LynAlden on Nostr: I've had a similar outcome as mandrik, but with a somewhat different context. It's ...

I've had a similar outcome as mandrik, but with a somewhat different context. It's something I still think about a lot.

When I was an engineer/manager, I worked in person, and had a great social group there. After I left it, I became inherently remote-work based in my home office, which has a lot of advantages but also some social isolation-related challenges.

I then gradually drifted away from work-friends I knew for a decade. Between work and family, we just gradually could barely find time for a group lunch anymore. Actually it was more on their side than mine; they have longer commutes, children, etc.

And my US family is small and dispersed around the country. So aside from my husband, a lot of my social interaction is online and at events within the past few post-covid years. The big exception is the part of the year I spend in Egypt, where I am surrounded by in-person family and friends every day, but have less overall productivity (bad internet for starters, problematic time zone, plus it's also vacation time and social time).

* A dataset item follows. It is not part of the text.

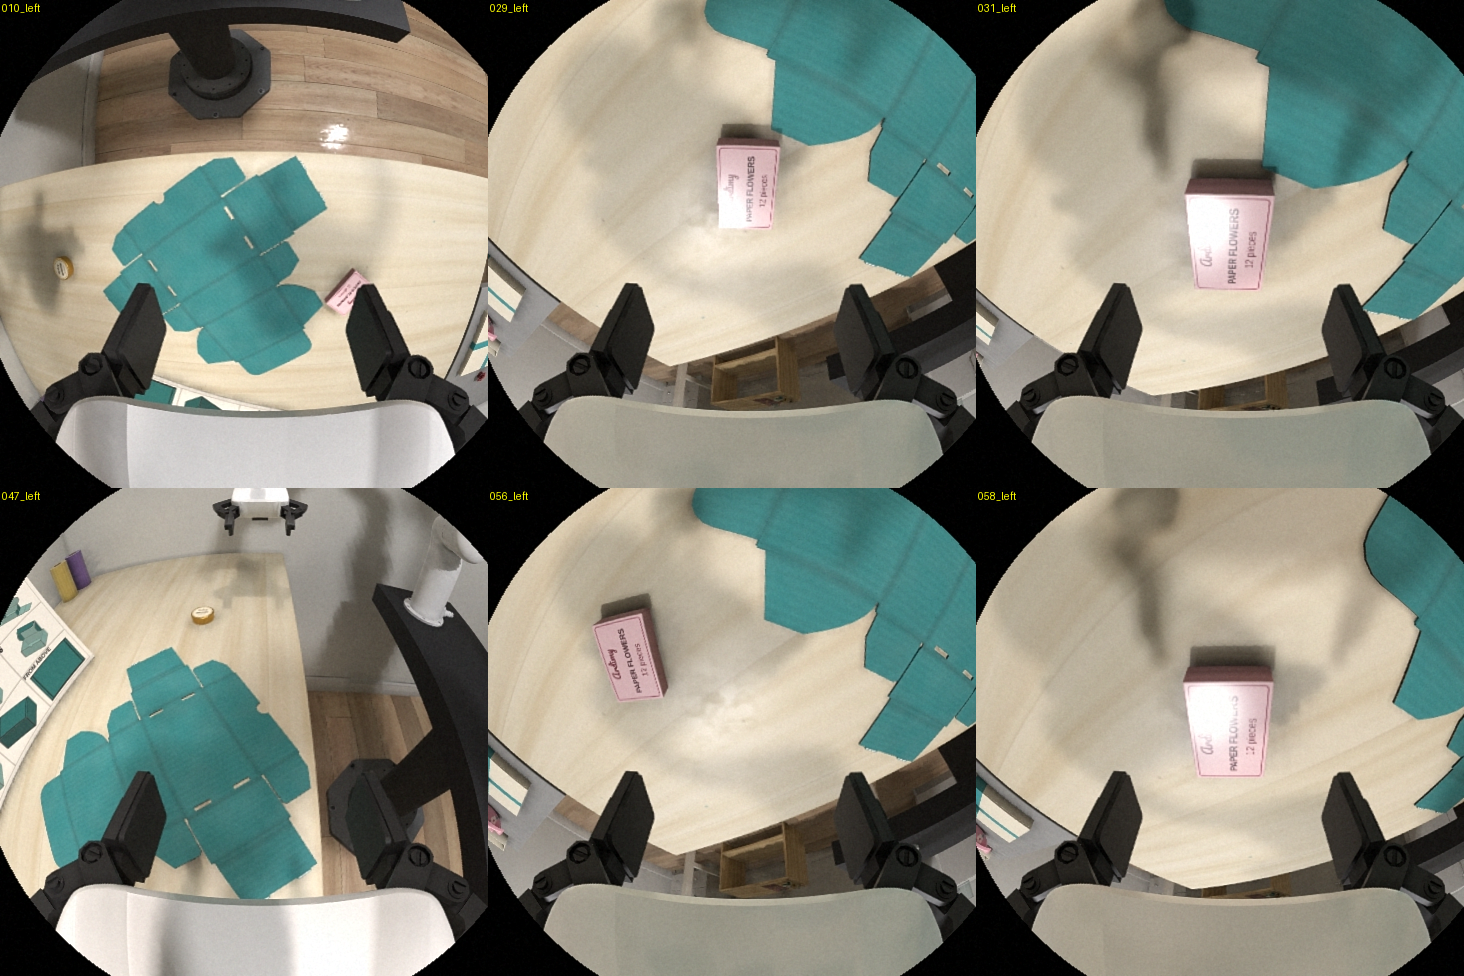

And the most notable part of each year is when I come back to the US first to take care of things here, and my husband is still in Egypt for another month to finish taking care of things there, where I risk turning into a solo cat lady.

So that makes me really focus on genuine internet dynamics, treating people online similarly to how I treat them in real life, building real connections there, going to events to meet my "tribe" despite the travel hassle, etc.

It also has prioritized having children to me recently. I've been focusing on work, focusing on elder care, etc. Due to my starting point, I have been in the position of having to support a parent and then in-laws since my 20s, while also being a workaholic to reach the positions I've gotten to. For years I was simply too busy for anything else, but increasingly the next generation is an element of life I think about a lot.

I have a feeling I'll be ghosting a lot of friends in the coming years.

Spending time around bitcoiners makes me question old friendships. I have friends I've known for 20+ years who haven't offered any real value in a long time.

That sounds awful to say, but they are so caught up in their dead end jobs and other bullshit. No care for anything else. They think the MSM and government are the best sources of truth. No interest in growing, or in self reflection.

Any attempt at deep, meaningful conversation basically turn into the "That's crazy. Catch the game last night?" meme. It's frustrating.

I'm still processing my feelings on this. I haven't had a close "crew" of buddies since high school. Even that was superficial. I've always been that guy people hang out with, but never a part of the "inner circle" or whatever.

I'm not saying this to garner empathy. I'm the complete opposite of depressed, and I don't stay up at night wishing I was one of the cool kids. I like having a close family, a wife that's my best friend, and a couple others I can talk to about anything and everything in a meaningful way.

I'm just wondering if it's time to drop some baggage.



Nostr is a great place for long-ish form writing. I love privacy, but I also love sharing the human experience. I spent the first 30 years of life keeping everything bottled up inside.

Never going back to that.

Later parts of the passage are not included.